‘Sleep Opportunity’ Is The Key To Actually Getting Enough Sleep

‘Sleep Opportunity’ Is The Key To Actually Getting Enough Sleep

You know the sleep hacks. You’re laying off caffeine in the afternoon, avoiding blue light, maybe taking a warm bath and having a little stretch before you get between the covers. And yet, even when you get to bed with the right number of hours before your alarm, it can still somehow not be enough.

The Cut writes that in his book, Why We Sleep, sleep scientist Matthew Walker offers the idea of “sleep opportunity” as a possible missing piece of your not-being-exhausted-every-day strategy.

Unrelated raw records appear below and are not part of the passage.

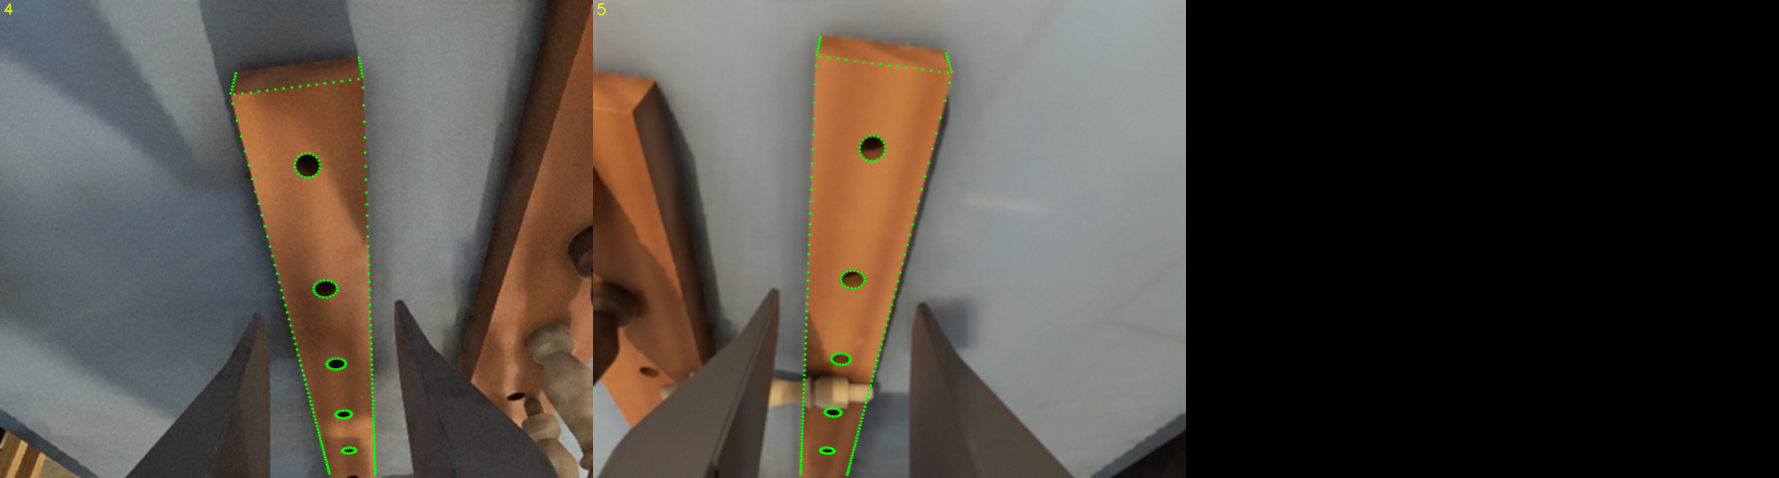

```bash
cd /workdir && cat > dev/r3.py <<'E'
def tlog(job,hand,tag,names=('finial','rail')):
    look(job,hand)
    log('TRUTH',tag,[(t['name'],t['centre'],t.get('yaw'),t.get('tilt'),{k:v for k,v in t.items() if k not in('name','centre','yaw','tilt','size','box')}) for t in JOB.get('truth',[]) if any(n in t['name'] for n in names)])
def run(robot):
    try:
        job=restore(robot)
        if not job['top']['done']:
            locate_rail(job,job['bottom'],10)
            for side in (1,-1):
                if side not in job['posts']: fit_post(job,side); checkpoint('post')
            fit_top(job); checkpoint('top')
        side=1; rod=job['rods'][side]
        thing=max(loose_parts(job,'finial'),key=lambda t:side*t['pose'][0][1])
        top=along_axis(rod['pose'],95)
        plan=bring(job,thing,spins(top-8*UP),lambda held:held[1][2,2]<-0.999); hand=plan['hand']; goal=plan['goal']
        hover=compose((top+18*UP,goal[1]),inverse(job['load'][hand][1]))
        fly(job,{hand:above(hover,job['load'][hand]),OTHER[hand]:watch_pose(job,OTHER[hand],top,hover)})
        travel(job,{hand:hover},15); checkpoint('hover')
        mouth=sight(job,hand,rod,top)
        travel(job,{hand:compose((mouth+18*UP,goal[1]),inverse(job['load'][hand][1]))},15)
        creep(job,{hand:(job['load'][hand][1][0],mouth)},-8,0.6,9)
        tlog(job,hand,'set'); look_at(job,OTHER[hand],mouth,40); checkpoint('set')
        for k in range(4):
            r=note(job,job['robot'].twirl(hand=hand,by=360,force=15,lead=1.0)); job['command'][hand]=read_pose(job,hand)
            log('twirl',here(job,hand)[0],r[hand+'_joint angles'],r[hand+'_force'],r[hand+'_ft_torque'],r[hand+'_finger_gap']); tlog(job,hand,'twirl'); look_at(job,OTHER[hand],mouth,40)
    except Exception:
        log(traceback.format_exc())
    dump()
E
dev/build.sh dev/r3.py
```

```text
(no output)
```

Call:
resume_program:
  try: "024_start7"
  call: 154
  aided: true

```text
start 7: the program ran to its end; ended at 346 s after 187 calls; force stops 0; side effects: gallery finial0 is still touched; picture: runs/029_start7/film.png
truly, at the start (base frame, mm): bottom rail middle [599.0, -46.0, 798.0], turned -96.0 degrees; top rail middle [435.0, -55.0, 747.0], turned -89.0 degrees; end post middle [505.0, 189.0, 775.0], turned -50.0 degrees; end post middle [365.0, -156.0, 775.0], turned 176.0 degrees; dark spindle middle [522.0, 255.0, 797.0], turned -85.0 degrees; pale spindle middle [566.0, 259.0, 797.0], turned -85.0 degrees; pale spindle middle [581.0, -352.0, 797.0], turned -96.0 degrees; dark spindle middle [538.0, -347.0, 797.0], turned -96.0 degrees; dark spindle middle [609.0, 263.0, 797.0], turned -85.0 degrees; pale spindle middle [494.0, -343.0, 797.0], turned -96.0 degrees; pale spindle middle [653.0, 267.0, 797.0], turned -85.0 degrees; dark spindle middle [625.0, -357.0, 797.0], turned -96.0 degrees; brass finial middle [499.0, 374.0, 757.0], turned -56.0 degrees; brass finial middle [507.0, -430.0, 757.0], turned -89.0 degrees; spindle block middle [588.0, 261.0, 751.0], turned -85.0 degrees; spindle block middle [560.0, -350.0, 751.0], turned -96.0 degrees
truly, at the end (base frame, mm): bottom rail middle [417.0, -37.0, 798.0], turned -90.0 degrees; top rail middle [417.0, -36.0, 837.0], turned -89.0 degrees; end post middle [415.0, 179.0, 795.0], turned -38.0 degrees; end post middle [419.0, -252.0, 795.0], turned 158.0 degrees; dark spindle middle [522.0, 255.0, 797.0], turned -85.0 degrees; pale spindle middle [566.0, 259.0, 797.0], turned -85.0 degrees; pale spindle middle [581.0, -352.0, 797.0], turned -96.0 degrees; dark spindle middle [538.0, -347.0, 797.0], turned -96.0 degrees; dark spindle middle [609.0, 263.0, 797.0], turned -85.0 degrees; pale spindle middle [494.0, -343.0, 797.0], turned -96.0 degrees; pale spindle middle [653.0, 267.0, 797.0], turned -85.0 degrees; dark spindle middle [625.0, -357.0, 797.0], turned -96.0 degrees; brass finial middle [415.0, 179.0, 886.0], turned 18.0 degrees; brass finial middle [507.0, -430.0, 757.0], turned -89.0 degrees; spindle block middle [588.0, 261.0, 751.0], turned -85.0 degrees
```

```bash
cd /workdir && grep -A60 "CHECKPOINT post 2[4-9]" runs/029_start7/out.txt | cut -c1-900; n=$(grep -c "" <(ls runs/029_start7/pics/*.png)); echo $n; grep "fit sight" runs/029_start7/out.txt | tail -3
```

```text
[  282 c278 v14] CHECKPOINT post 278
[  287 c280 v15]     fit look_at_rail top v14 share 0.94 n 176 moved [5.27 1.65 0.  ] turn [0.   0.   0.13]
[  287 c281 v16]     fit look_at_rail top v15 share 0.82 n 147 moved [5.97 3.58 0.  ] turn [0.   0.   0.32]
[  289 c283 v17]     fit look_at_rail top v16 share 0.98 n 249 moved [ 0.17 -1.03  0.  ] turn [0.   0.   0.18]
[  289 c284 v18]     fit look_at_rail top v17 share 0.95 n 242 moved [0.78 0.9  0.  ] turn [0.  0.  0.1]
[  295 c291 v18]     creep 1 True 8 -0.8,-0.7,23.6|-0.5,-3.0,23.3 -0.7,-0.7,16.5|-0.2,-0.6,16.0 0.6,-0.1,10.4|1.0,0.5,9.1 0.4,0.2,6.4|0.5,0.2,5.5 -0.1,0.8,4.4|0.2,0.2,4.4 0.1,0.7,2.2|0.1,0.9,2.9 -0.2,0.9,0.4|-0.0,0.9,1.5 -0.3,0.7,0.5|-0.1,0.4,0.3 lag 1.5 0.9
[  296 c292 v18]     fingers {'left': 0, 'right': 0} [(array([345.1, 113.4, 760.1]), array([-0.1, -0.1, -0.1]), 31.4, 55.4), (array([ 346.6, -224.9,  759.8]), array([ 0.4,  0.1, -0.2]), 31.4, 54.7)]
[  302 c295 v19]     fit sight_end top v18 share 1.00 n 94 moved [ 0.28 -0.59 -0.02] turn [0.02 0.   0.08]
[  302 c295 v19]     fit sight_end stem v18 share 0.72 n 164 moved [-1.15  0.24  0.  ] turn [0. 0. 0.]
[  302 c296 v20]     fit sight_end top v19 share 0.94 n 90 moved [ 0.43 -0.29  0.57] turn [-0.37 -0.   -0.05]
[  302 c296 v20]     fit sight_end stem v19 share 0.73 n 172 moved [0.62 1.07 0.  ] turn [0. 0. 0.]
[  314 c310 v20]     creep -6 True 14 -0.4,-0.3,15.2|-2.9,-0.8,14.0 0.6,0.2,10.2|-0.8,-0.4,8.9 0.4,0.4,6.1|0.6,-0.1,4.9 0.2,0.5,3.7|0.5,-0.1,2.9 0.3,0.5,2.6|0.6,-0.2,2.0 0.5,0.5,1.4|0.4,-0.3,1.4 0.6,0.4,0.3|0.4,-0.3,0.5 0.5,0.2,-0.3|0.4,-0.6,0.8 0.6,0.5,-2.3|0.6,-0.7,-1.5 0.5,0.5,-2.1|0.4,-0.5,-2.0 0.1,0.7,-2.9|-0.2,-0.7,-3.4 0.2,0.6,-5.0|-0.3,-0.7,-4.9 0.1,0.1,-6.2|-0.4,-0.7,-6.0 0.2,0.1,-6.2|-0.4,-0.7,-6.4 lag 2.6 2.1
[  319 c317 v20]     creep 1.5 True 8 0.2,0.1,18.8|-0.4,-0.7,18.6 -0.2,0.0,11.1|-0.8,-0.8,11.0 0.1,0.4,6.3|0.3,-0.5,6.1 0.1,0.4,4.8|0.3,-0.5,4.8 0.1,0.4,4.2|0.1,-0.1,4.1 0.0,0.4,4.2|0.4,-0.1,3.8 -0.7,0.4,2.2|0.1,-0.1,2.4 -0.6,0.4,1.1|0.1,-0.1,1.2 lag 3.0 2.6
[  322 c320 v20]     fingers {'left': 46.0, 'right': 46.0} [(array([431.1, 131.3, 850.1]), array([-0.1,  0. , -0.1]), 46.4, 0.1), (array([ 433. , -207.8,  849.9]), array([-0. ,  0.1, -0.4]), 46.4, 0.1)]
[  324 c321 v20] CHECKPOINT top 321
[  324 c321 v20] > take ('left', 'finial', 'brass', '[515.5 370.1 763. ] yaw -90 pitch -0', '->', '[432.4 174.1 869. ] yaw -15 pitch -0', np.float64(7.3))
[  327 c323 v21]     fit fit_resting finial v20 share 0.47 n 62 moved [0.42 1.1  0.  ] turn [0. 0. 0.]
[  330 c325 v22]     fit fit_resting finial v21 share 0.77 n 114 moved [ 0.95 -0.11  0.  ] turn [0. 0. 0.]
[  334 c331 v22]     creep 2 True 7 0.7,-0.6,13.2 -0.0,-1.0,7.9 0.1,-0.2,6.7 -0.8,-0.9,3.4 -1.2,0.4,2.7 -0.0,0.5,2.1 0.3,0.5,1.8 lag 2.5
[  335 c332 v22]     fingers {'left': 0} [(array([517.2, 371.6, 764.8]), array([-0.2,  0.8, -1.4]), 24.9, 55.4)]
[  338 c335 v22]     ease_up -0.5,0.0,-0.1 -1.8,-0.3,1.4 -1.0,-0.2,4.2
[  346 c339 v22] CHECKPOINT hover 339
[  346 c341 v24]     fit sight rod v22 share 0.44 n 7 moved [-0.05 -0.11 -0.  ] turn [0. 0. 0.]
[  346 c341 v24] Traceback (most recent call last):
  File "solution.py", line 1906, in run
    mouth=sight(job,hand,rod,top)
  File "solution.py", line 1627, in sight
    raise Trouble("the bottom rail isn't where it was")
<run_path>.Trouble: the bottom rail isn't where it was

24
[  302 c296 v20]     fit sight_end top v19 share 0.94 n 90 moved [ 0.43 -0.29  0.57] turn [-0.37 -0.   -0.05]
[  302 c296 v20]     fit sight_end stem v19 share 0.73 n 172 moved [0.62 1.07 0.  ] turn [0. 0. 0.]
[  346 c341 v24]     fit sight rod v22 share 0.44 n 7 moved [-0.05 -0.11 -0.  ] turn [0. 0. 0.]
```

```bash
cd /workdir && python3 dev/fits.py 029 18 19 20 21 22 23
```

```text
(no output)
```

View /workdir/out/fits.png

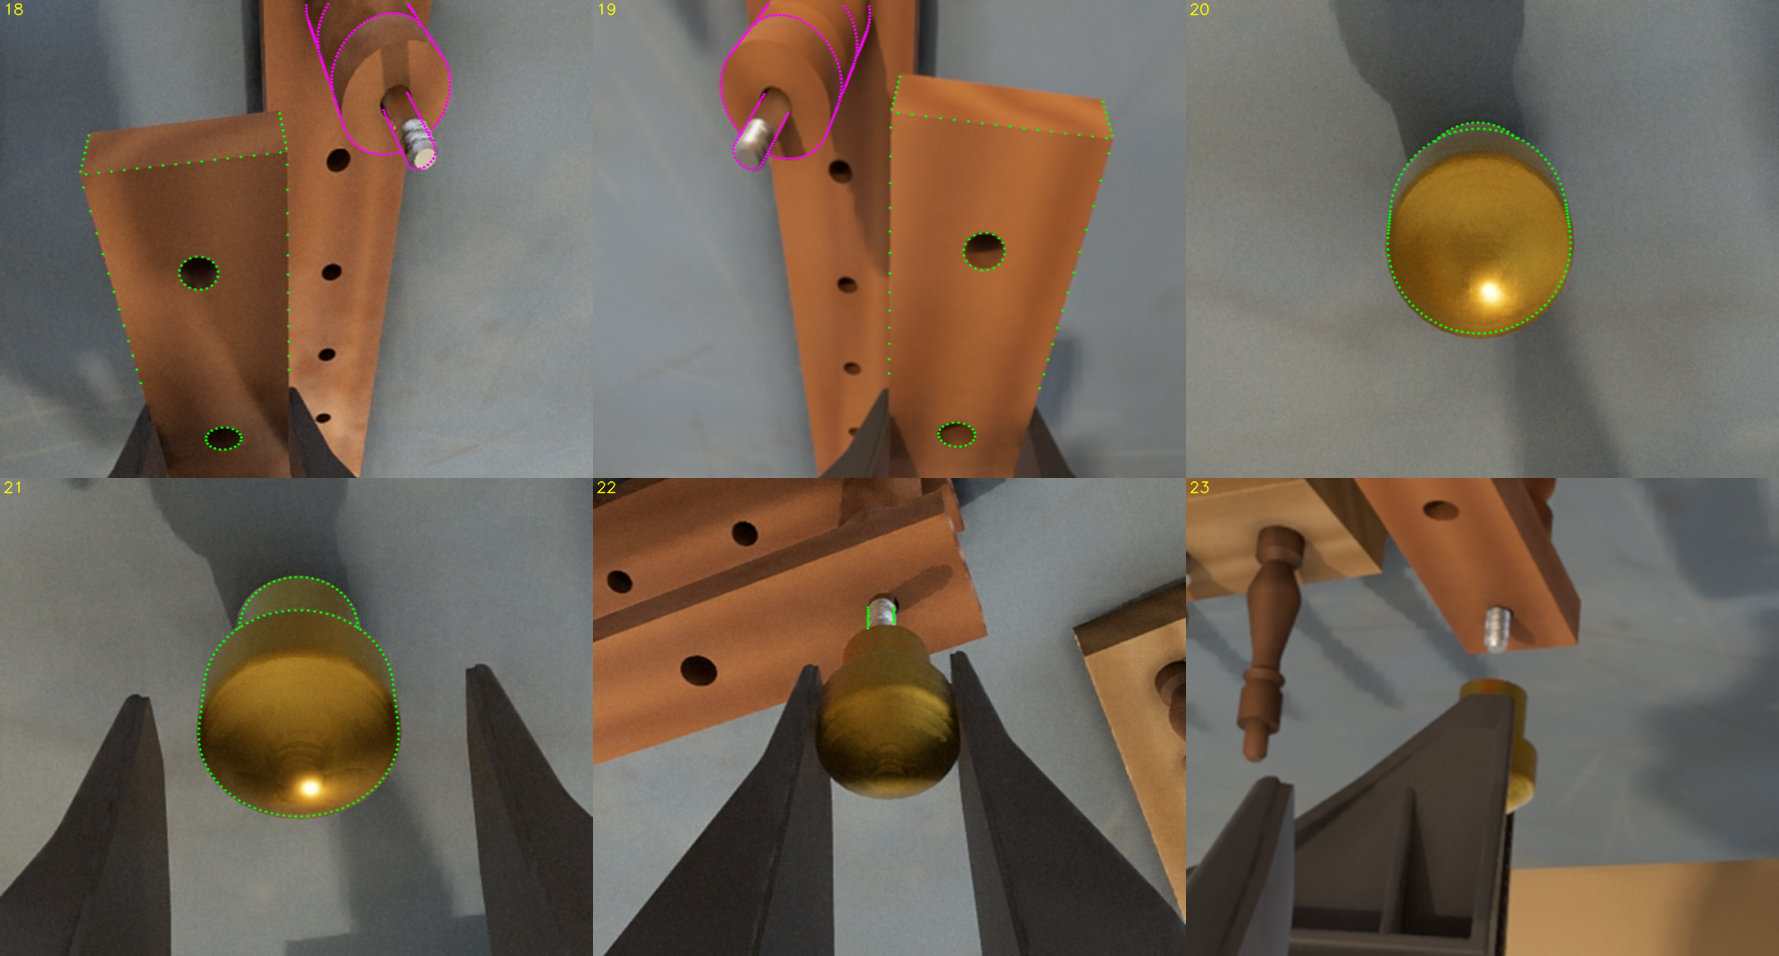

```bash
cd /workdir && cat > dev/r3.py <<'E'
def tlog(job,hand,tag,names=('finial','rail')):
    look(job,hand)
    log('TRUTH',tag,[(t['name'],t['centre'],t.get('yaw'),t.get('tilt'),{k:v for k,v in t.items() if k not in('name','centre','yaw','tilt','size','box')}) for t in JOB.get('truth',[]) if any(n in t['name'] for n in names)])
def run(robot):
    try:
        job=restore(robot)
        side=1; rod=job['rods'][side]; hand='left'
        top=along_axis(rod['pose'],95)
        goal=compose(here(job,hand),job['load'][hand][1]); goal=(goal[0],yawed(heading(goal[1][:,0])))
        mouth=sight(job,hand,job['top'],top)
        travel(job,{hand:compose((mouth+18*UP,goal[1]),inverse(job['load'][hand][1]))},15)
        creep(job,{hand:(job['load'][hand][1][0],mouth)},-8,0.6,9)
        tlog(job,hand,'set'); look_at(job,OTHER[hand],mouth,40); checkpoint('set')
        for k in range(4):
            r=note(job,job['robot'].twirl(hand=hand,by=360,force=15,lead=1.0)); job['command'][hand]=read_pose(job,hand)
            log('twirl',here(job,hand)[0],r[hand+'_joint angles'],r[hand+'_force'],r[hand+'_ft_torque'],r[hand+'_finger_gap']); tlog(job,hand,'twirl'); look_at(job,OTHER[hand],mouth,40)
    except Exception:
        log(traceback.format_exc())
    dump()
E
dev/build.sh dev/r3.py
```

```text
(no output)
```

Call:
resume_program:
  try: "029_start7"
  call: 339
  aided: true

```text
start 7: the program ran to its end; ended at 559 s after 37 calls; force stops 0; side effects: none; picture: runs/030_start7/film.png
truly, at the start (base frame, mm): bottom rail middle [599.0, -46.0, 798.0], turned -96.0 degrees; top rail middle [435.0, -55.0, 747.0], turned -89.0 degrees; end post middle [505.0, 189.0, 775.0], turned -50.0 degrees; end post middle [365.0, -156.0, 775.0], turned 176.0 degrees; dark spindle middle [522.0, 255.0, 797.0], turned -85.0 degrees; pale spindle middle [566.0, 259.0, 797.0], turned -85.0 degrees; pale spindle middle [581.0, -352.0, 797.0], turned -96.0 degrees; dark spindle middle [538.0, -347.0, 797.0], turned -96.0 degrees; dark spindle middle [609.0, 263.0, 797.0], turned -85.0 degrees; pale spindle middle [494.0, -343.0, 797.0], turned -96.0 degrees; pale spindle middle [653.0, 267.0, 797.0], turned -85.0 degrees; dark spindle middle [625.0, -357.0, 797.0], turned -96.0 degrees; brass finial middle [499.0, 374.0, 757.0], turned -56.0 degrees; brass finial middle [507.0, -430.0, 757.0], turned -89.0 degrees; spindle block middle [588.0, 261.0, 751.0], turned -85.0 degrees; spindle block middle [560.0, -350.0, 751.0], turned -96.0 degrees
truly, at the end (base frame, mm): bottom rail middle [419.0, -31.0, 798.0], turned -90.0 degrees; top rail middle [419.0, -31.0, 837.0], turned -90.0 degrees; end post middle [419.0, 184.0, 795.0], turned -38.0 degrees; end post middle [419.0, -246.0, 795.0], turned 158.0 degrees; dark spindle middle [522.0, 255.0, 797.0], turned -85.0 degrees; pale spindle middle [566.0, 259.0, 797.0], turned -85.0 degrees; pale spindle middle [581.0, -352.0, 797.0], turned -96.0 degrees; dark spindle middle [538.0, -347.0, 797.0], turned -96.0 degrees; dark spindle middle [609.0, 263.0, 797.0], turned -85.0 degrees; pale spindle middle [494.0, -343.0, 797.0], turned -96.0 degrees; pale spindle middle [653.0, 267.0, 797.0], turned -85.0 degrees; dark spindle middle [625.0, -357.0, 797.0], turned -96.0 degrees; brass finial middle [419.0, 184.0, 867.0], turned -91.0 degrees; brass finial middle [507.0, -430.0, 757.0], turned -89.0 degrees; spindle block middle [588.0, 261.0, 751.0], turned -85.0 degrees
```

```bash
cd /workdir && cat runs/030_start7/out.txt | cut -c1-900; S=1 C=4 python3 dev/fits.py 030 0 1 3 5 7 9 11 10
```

Sleep opportunity means focusing not on how many hours of sleep you need, but how many hours you need in bed in order to get enough sleep.

Very few of us are sleep savants who fall asleep the moment we’re in bed, even accounting for supine Instagram-scrolling. Walker suggests focusing on giving yourself the sleep opportunity you need, building in a cushion for the time it takes to fall asleep or, say, your dog whining to go out twenty minutes before your alarm. (Eliminating that anxiety, of Oh god, the dog is whining, now I’m not going to get enough sleep, helps, too.)

Walker holds himself to a rigorous eight-hour sleep opportunity, knowing that even if he gets less, he’ll get enough. Your ideal sleep opportunity will vary — everyone needs a different amount of sleep — but this will help you give yourself the chance to actually get it.